Summary
The Lesetlheng community applicants brought this case before the Constitutional Court of South Africa on appeal from a High Court order evicting them from their farm. The Lesetlheng community is a subset of the larger Bakgatla-Ba-Kgafela community. The Lesetlheng communities’ ancestors purchased the farm in question in 1919, but owing to the racially discriminatory laws at the time, the ownership of the farm could not be transferred to the Lesetlheng community. Instead, the title deed stated that the property was held in trust by the state on behalf of the entire Bakgatla-Ba-Kgafela community.
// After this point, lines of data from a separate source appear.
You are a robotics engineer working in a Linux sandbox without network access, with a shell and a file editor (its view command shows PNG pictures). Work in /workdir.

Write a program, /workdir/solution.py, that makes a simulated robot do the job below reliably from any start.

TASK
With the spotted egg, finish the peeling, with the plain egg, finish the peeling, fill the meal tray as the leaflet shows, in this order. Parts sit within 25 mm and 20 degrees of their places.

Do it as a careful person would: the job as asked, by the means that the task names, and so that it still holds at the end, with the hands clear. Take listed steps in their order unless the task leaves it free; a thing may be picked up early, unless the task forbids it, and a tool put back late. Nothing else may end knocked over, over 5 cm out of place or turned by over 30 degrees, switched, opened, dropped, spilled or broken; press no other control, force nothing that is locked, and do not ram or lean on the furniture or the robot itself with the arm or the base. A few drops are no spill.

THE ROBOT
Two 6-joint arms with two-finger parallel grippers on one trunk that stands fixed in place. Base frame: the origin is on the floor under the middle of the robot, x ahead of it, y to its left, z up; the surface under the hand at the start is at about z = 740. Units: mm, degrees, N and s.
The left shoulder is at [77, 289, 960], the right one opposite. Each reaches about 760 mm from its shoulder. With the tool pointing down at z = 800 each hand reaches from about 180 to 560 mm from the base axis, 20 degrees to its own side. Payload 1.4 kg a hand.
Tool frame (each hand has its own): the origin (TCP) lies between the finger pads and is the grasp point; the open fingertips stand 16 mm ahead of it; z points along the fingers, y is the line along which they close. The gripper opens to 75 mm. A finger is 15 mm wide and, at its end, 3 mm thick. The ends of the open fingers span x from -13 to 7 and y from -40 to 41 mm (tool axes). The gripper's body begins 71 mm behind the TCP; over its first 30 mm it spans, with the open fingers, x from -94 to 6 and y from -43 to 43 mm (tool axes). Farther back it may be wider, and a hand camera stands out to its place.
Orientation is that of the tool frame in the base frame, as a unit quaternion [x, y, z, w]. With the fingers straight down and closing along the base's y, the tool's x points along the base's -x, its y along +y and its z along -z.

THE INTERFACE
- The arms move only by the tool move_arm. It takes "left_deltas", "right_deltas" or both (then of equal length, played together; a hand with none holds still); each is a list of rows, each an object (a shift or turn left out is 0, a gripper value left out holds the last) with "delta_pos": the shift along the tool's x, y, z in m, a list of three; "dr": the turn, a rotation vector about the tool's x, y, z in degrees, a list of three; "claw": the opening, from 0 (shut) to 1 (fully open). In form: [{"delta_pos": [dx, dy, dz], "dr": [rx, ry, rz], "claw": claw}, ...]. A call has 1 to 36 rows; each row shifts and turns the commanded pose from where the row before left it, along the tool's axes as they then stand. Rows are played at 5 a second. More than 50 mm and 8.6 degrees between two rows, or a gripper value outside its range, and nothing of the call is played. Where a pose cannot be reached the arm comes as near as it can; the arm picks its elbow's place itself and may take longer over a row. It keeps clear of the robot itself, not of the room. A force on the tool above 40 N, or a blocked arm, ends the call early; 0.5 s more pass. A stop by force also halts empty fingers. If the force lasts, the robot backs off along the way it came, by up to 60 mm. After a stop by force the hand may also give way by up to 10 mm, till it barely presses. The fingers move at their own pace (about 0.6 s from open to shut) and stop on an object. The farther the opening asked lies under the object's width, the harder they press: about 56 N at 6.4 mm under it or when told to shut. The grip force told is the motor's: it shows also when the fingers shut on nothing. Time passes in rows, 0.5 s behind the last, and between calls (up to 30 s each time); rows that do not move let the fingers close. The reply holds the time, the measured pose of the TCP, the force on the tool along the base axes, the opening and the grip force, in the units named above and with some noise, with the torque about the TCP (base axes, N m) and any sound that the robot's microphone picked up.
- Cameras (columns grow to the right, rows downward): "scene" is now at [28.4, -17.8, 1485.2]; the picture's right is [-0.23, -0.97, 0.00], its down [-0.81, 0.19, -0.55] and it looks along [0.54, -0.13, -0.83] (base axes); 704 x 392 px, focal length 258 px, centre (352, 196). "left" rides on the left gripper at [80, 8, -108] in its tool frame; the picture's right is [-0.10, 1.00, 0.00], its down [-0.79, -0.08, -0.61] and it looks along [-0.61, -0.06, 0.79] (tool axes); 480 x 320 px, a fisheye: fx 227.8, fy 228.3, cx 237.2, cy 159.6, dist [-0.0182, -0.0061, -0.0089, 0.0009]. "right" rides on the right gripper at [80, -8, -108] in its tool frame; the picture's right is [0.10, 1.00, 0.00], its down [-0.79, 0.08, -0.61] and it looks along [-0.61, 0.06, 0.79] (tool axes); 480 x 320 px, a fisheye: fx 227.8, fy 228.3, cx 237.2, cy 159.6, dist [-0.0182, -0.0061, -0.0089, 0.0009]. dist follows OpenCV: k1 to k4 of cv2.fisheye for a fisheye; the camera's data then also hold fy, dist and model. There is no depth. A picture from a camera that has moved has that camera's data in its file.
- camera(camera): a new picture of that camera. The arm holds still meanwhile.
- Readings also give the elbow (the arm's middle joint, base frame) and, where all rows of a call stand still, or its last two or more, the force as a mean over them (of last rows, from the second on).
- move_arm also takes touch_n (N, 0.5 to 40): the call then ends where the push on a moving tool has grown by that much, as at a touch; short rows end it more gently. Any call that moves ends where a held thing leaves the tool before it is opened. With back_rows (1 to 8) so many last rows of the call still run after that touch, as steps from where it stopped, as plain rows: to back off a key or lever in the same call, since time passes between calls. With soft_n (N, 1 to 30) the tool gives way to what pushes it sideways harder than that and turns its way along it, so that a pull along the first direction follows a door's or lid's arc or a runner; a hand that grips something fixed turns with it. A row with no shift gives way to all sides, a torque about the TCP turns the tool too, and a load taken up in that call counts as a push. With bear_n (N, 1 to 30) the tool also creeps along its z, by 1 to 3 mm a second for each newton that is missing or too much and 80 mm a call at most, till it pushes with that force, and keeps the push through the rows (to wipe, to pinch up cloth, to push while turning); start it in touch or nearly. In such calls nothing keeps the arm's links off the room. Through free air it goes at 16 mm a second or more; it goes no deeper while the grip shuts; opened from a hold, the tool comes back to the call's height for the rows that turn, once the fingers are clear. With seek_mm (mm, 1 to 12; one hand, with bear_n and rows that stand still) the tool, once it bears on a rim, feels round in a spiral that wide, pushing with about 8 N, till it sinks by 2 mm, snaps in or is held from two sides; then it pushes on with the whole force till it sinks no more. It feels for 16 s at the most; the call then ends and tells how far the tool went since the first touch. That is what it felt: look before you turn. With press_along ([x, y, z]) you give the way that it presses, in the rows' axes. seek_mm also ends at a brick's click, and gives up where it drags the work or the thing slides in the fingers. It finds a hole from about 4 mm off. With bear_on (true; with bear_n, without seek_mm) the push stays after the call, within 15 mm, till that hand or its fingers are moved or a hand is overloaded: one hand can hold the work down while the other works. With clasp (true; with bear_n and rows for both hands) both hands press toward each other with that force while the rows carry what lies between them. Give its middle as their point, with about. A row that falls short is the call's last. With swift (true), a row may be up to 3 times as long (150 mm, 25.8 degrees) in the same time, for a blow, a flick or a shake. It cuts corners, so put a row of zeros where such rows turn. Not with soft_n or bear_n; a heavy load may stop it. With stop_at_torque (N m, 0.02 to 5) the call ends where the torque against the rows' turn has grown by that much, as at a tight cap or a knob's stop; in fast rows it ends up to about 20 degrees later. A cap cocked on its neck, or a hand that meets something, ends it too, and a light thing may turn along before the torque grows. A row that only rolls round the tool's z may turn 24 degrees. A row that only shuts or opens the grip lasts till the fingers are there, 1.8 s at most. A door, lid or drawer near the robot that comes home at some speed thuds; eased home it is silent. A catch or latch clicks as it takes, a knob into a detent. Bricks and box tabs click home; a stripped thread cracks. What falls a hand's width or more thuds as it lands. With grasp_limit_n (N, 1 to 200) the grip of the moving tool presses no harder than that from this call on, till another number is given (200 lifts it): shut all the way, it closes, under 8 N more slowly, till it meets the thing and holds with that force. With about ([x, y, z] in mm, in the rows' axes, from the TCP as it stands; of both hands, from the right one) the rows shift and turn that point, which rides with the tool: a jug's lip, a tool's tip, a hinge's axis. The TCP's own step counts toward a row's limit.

Post-apartheid, the South African constitution attempted to rectify the impacts of discriminatory land laws. Section 25(6) of the constitution states: “a person or community whose tenure of land is legally insecure as a result of past racially discriminatory laws or practices is entitled, to the extent provided by an Act of Parliament, either to tenure which is legally secure or to comparable redress.” The 1996 Interim Protection of Informal Land Rights Act (IPILRA), enacted to implement that constitutional provision, defines informal rights to land and, in § 2, provides that “no person may be deprived of any informal right to land without his or her consent.” The Minerals and Petroleum Resources Development Act (MPRDA) vests control of all mineral and petroleum resources in the South African government, which is responsible for granting mining rights. However, the MPRDA requires a mining rights holder to consult with those possessing surface rights to the land before mining activities may begin.
The families’ appeal argued that: a) the companies could not mine without the Lesetlheng community’s consent, given their informal land rights under § 2 of IPILRA; and b) the community’s rejection of mining on land to which they held informal surface rights meant the companies needed to exhaust the mechanism provided by § 54 of the MPRDA, which requires negotiation of compensation before mining commences. The companies affirmed they had met with the Lesetlheng community, explained the mining process, and assessed how it would affect them, claiming that there had been no objections to the project by the community. Further, they argued that the MPRDA does not require an exhaustion of remedies prior to bringing the matter before a court.
The Constitution Court unanimously held that, notwithstanding a Bakgatla-Ba-Kgafela community meeting resolution regarding a lease agreement, § 2 of the IPILRA was not satisfied because a meeting with the governance structures of the broader Bakgatla-Ba-Kgafela community was neither a meeting with the actual rights holders to the farm (the Lesethleng community), nor did it afford those rights holders a reasonable opportunity to meaningfully engage in negotiation. Additionally, the Court held that § 54 of the MPRDA balances the interests of surface right holders with those of mining right holders, and, as such, the language of § 54 is mandatory. Therefore, the remedies set forth in § 54—in essence, state-mediated negotiation prior to the commencement of mining—should be exhausted before the issue is brought to court. The mining companies had not complied. Consequently, the applicants were deprived of their informal land rights in violation of the IPILRA, and the MPRDA had not been followed.
The Court upheld the community’s appeal and vacated the eviction order.